To me the far right appears basically arbitrary about what it deems "traditional." If it's contemporary American fundamentalism, then it's "traditional." If it's anything else, no matter how deeply rooted in the history of Christianity, then it's "secular" or "Satanic" or "liberal."
If you ask me, that's just... weird!
I just did spell check. Another weird thing: whatever happened to "i before e except after c?" Now that's weirder than wierd.
I never noticed that about weird - maybe that's why weird is weird :-)
If it were a german word it would be even weirder, because it would be pronounced wired ... when 2 vowels go a walking, the second one does all the talking.
And thankfully, that's all the grammar I know.
I like the visions outlined in both opinions (Reese and Wright).
I find Wright's especially interesting. Other than the thief on the cross, where in scripture does it indicate that your soul immediately ascends to heaven or immediately descends to hell upon death (or that you go through purification in purgatory) From what I can see, St. Paul and the Gospels say nothing of such things. There's a lot about what will occur at the Eschaton, Parousia, Last Judgment and so forth. ..How much of that popular vision we have nowadays do we owe to Greek and Stoic influence?

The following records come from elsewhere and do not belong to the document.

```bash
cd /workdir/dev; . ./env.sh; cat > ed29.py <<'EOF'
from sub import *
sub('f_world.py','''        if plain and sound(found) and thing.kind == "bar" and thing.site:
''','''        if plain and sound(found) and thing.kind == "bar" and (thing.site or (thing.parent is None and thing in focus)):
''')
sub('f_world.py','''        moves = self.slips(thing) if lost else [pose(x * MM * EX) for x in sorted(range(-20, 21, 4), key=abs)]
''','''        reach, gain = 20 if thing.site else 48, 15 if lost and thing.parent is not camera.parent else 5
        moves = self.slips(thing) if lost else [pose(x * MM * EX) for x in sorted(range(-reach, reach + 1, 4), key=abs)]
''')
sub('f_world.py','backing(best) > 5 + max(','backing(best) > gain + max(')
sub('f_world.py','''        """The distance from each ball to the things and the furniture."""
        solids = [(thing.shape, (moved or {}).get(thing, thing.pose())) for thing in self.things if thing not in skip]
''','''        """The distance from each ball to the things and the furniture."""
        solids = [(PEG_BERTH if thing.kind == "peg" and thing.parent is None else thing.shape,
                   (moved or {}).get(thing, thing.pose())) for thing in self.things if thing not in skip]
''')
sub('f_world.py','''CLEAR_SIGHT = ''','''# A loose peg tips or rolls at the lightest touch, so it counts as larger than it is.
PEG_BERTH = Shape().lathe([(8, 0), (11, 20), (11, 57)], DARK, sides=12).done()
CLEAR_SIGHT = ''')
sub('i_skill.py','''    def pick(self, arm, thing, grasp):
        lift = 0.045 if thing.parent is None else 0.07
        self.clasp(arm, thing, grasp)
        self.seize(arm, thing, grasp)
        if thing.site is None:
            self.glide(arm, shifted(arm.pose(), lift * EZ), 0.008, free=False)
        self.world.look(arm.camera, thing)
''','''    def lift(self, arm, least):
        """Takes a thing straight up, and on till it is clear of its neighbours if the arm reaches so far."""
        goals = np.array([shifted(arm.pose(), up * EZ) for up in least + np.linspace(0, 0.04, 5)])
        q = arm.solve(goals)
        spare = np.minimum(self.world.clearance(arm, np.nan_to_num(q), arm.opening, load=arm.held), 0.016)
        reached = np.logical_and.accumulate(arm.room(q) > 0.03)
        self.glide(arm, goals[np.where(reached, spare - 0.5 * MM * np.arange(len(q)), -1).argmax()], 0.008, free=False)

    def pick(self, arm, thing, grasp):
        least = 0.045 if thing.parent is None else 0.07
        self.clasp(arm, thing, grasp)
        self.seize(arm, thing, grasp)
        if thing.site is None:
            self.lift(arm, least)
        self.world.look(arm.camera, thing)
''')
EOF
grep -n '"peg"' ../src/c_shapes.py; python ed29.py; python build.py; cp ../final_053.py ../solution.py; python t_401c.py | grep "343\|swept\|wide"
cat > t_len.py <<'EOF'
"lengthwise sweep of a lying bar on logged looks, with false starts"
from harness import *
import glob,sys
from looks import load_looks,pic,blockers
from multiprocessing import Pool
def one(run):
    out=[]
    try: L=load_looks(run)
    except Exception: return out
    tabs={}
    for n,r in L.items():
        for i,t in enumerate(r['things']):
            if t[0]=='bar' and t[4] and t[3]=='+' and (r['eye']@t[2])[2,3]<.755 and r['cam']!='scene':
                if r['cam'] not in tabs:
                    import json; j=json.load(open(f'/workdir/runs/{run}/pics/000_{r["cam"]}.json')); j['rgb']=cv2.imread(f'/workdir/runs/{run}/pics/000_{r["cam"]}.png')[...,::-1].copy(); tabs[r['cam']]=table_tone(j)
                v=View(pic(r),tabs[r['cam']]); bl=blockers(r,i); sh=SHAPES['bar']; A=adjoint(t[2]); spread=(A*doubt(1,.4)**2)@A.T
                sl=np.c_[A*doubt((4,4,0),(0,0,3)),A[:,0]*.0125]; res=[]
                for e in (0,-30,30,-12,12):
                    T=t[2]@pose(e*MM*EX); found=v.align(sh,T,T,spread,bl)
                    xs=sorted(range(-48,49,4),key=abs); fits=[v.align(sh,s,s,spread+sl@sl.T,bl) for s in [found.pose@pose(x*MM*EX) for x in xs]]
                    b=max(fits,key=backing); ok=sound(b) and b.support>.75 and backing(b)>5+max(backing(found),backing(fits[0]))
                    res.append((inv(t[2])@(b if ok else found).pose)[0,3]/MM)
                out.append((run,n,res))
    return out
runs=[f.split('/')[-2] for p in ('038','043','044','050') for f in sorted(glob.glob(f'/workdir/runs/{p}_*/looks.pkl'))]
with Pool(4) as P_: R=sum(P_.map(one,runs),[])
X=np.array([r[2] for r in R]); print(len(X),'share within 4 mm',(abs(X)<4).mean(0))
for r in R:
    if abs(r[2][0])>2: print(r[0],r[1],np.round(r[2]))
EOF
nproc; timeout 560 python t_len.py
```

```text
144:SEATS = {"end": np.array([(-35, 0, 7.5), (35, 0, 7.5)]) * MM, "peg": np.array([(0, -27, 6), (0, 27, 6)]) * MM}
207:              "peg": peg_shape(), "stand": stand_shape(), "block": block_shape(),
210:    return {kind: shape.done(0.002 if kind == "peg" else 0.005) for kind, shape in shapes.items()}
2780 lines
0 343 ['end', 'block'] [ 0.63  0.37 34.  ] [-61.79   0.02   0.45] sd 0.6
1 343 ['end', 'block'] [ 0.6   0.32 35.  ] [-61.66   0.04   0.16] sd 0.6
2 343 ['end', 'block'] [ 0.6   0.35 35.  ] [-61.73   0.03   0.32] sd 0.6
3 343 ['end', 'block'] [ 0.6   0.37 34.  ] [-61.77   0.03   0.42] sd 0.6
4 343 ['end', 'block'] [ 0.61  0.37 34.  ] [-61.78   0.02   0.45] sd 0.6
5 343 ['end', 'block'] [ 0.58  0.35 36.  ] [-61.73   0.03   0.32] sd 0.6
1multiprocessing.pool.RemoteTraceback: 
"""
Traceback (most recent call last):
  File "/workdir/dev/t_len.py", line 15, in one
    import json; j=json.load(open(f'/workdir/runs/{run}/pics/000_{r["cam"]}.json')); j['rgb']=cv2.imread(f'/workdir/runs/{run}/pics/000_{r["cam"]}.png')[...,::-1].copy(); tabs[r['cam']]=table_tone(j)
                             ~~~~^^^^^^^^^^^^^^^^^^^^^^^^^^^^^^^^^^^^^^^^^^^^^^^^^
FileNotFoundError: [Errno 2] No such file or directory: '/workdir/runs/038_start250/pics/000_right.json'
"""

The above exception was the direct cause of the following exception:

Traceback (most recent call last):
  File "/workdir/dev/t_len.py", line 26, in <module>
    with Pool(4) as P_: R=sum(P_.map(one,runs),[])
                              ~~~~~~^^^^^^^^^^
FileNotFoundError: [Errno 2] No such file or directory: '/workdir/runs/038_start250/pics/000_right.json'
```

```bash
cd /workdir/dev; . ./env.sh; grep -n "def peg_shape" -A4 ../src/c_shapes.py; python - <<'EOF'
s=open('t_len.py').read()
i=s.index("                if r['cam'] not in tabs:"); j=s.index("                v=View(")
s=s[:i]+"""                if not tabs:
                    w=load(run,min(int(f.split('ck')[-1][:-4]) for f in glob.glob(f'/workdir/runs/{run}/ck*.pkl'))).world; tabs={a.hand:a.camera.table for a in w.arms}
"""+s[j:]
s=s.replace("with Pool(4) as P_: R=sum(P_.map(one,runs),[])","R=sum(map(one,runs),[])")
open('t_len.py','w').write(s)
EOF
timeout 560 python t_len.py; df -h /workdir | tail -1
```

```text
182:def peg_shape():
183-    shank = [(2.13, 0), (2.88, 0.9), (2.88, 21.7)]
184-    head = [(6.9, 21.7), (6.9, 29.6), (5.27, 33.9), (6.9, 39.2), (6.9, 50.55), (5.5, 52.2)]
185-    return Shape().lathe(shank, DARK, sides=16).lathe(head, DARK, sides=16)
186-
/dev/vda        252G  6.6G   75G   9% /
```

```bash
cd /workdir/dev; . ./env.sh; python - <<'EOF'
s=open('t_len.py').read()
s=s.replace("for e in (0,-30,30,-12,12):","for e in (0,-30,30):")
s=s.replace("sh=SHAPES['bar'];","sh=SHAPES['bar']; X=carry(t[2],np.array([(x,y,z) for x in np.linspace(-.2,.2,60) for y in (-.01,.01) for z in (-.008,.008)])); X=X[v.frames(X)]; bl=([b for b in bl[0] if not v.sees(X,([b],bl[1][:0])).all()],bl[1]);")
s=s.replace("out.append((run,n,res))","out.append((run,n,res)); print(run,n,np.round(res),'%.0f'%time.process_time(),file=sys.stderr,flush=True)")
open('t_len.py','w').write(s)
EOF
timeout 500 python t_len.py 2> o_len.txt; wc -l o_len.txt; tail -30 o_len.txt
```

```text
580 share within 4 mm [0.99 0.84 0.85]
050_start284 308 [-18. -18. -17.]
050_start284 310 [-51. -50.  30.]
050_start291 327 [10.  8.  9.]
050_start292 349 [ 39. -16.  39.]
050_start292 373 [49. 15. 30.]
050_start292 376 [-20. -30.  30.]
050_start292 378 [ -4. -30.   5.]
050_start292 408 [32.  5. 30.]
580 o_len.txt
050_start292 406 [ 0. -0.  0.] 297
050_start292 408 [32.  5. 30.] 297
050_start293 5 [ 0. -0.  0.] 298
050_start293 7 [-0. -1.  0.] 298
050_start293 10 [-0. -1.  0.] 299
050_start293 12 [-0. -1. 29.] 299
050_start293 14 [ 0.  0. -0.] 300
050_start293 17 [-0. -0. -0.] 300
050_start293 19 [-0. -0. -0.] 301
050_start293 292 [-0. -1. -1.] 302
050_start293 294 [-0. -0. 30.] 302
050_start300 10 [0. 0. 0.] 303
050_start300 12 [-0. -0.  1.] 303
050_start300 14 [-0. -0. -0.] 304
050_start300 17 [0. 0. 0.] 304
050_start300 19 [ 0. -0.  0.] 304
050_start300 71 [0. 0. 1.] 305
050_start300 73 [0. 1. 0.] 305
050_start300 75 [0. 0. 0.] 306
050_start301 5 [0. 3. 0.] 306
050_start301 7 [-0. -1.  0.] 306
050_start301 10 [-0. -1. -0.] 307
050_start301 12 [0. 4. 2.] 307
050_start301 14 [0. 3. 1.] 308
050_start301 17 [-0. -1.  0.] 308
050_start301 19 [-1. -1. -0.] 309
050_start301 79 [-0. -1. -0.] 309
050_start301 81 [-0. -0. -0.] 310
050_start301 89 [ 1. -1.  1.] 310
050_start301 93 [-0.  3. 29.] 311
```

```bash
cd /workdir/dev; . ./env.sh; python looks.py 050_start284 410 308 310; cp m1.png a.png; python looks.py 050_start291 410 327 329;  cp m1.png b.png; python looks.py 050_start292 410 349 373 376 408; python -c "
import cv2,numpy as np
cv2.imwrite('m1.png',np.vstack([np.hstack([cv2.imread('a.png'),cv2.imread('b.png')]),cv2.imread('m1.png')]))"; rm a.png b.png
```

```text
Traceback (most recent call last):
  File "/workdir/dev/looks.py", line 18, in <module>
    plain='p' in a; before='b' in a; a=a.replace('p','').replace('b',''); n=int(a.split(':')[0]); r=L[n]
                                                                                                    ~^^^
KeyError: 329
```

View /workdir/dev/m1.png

Origen is still considered one of the Church Fathers, even with the Universalist ideas. A Hell forever... Is God's heart really one that never relents?
Hi Jeff,
The passage of Jesus on the cross with the criminal is interesting ... he says tyhey will be together in paradise that day. But Jesus - was he not next in hell (?) and then resurrected and then after some length of time ascended to heaven (and is heaven paradise)?